Today, we may be at a key inflection point for both the future direction of the U.S. dollar as well as market expectations for inflation.
The US dollar, as measured by the US Dollar Index (DXY), is at the top of a trading range that has been in place since the start of this year (Chart 1). In fact, it is threatening to break out of the top of this range. A stronger US dollar has been linked to recent equity market volatility, in part because of the way that it destabilizes emerging market economies. Many EM countries have large amounts of USD-denominated debt, and a stronger US dollar makes it more expensive to pay back that debt and can lead to a debt crisis. The recent surge in the US dollar accelerated with the Fed's 9/26 statement and more hawkish tone. We believe if the dollar breaks through the trading range and accelerates, the return of optimism to the equity markets may prove short-lived.
Inflation expectations, as measured by the breakeven on the 10-year Treasury Inflation Protected Security (TIPS), are the mirror image of the dollar's trading range. Since the 9/26 Fed announcement, inflation expectations have slumped and are now at the bottom of the trading range in place since early 2018. A rising US dollar is often disinflationary, making imports cheap. Not surprisingly, inflation expectations have fallen in recent weeks, along with stocks. Inflation is like the thermometer of the economy, taking measure of the pulse of the nation - when it falls too low, the patient is ill.
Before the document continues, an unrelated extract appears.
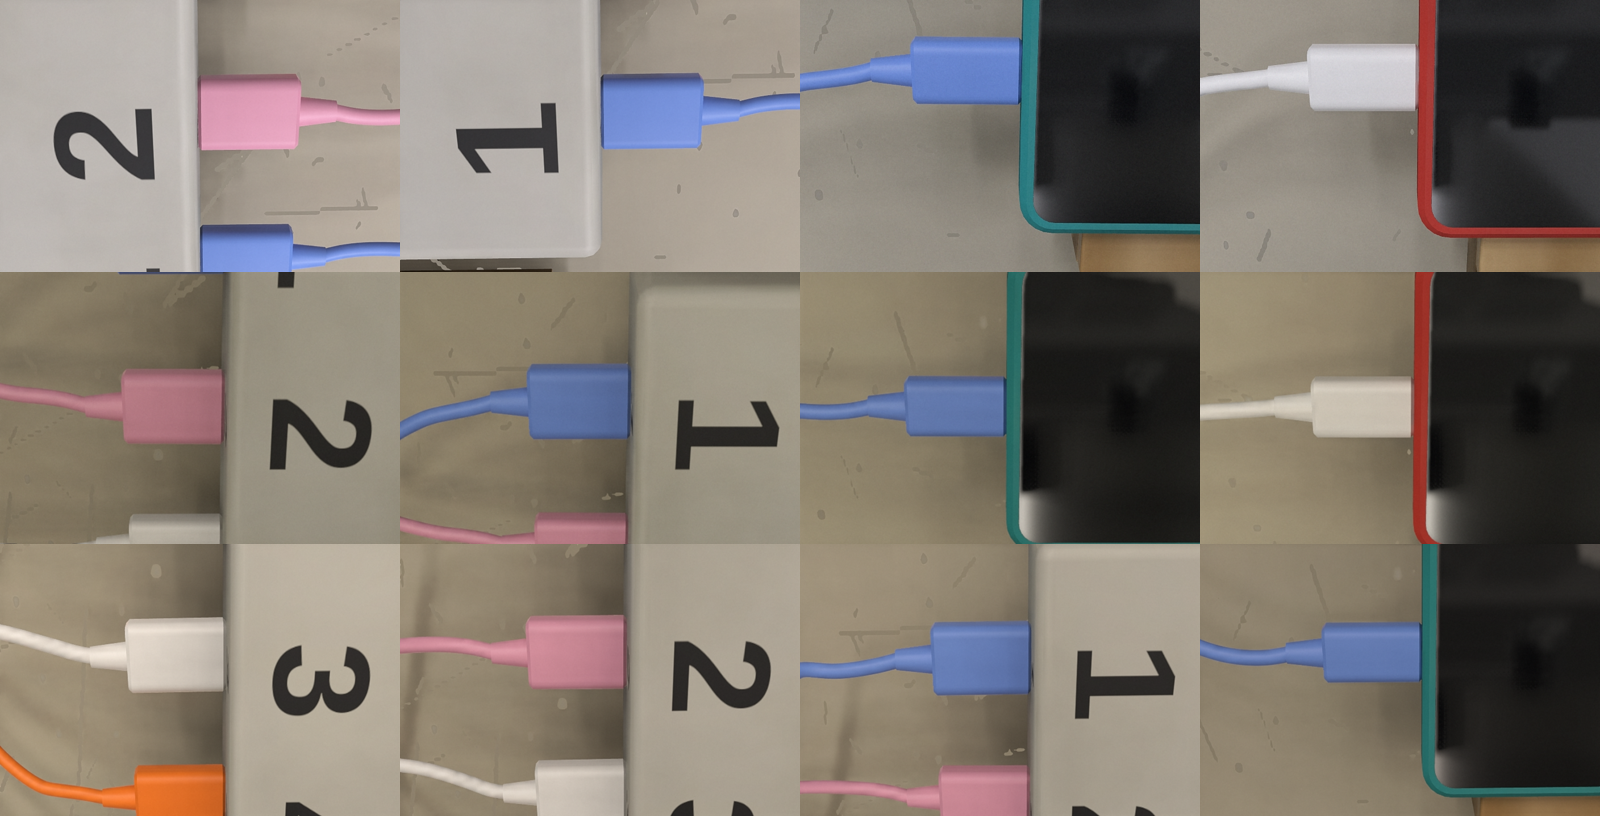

Why should equity investors care?
We believe that if the US dollar breaks out, EM markets will again likely be under pressure and inflation expectations will slump. Slumping inflation expectations are also consistent with a poor outlook for the economy (lower stocks), lower tax revenues, and a much larger deficit. This turn of events would bode ill for risk assets. The markets are telling the Fed not to tighten any more, otherwise an equity market correction may turn into something worse.
If these levels hold and inflation expectations stabilize, and the US dollar rally remains contained, and the Fed gets the message, 2019 could be a better year for risk assets.